Permaneció sin decir nada un largo rato, mientras los dados rodaban en las mesas de los jugadores, y los peones sonaban en los dameros. Fue Dragère el que rompió el silencio.

–¿Volvió a ver a Missak luego?

–No. Jamás. Me tomaron prisionero, y terminé por suerte entre los deportados que tomaron el camino hacia Palestina. Lo que se llamó el «tercer eje»... Ahí es donde hubo más sobrevivientes. Nos volvimos esclavos de los beduinos, en las tribus del desierto, hasta que el ejército inglés, guiado por el general Allenby, ocupó toda la zona desde el Sinaí hasta el centro de Siria y nos liberó... Fui recibido por la Unión General Armenia de Beneficencia, que me puso en un orfanato en Beirut... Ahí me dijeron que Vardouï, la madre de Manouchian, había muerto de hambre, que Missak y su hermano, Karabet, habían sido recibidos por una familia kurda. Había algunos que eran solidarios...

–Usted me dice que nunca lo volvió a ver, pero usted fue resistente también...

Gabriel Vartarian encendió un segundo cigarrillo después de haber apretado el tabaco en el borde de la mesa.

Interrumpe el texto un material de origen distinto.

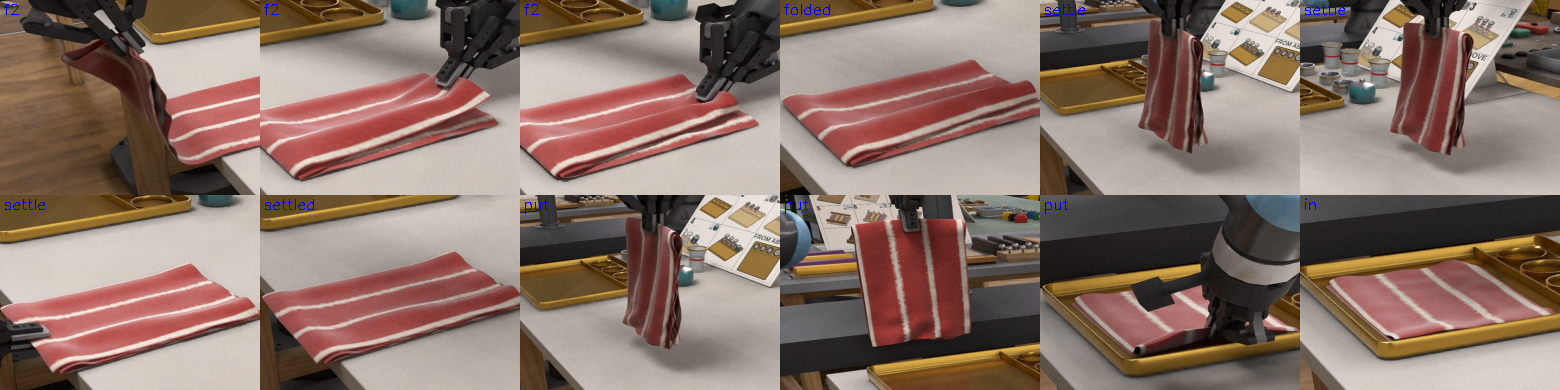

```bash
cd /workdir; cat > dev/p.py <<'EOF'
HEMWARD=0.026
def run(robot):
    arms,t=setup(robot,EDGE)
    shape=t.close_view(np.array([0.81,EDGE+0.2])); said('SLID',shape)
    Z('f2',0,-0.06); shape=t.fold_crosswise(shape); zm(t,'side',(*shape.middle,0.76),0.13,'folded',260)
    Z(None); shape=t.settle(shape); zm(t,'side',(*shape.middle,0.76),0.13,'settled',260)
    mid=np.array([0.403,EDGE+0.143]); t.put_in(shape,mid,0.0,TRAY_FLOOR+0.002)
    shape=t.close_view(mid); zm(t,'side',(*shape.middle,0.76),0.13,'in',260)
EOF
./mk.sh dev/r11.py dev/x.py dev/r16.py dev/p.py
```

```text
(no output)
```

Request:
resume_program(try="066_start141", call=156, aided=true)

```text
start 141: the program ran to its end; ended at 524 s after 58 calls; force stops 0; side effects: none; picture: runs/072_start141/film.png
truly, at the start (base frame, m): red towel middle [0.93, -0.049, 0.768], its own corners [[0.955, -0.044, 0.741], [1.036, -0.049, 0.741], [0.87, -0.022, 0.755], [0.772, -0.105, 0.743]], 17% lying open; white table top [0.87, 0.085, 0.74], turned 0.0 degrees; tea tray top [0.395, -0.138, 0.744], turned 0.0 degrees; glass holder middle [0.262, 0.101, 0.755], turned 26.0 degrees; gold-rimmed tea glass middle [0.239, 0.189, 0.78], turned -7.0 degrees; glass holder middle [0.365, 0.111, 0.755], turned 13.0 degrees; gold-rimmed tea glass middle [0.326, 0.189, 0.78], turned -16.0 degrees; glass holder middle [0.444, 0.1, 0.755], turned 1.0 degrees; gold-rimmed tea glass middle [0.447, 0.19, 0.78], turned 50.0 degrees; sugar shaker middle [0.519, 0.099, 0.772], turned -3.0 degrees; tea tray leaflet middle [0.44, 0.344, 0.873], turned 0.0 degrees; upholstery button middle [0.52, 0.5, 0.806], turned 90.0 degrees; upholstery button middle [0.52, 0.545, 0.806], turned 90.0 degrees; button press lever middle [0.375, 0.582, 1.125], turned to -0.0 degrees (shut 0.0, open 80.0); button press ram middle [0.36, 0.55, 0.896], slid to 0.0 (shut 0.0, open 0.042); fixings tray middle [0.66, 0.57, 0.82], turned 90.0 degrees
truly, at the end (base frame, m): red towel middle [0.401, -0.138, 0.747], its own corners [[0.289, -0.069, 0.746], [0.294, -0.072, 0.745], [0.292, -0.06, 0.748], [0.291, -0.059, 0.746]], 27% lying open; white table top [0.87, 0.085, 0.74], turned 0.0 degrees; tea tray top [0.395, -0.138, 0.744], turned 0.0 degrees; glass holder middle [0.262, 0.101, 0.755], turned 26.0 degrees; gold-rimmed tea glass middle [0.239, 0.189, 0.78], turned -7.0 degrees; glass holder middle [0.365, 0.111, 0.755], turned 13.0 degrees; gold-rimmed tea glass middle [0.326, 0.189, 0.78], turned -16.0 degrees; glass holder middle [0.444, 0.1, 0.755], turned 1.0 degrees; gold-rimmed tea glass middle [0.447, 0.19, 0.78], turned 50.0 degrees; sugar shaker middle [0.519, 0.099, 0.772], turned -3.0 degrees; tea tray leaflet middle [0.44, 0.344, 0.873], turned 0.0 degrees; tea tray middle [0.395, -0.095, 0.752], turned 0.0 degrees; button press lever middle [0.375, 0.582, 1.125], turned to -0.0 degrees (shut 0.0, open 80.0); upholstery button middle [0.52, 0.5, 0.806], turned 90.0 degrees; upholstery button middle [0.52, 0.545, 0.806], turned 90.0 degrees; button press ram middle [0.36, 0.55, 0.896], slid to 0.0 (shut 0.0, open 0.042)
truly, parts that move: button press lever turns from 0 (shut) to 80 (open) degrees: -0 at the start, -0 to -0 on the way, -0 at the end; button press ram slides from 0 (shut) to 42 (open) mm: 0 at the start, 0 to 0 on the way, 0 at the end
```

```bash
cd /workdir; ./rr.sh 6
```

–Sí, pero vine a vivir a Issy les Moulineaux ya terminada la guerra. Durante años trabajé en el puerto de Marsella como estibador; luego en los astilleros. Entré a la Resistencia cuando los americanos desembarcaron. Estaba bajo las órdenes de un compañero, Sarkis Bedoukian, que fue asesinado en los combates de liberación de la ciudad. No supe inmediatamente del Afiche Rojo. Lo supe en agosto de 1944, por un artículo en el periódico del Frente Nacional Armenio. Quizá usted pueda ir a ver a la señora Aradian, en Saint Germain. Está a un cuarto de hora a pie. Nos conocimos en un matrimonio el año pasado. Hablando de todo y de nada, en la mesa, el nombre de Manouchian apareció en la conversación. Me acuerdo de que ella me dijo que lo había encontrado en el Líbano, antes de que atravesara el Mediterráneo... Quizá incluso que habían estado juntos en el barco... Habría que preguntarle. ¿Usted se acordará? La señora Aradian... Otra «ian-ian» como dicen en el barrio los kaghiatsi...

–¿Los qué?

–Los kaghiatsi, los galos... ¡así los llaman los «ian-ian»! Deje los cafés. Son para mí.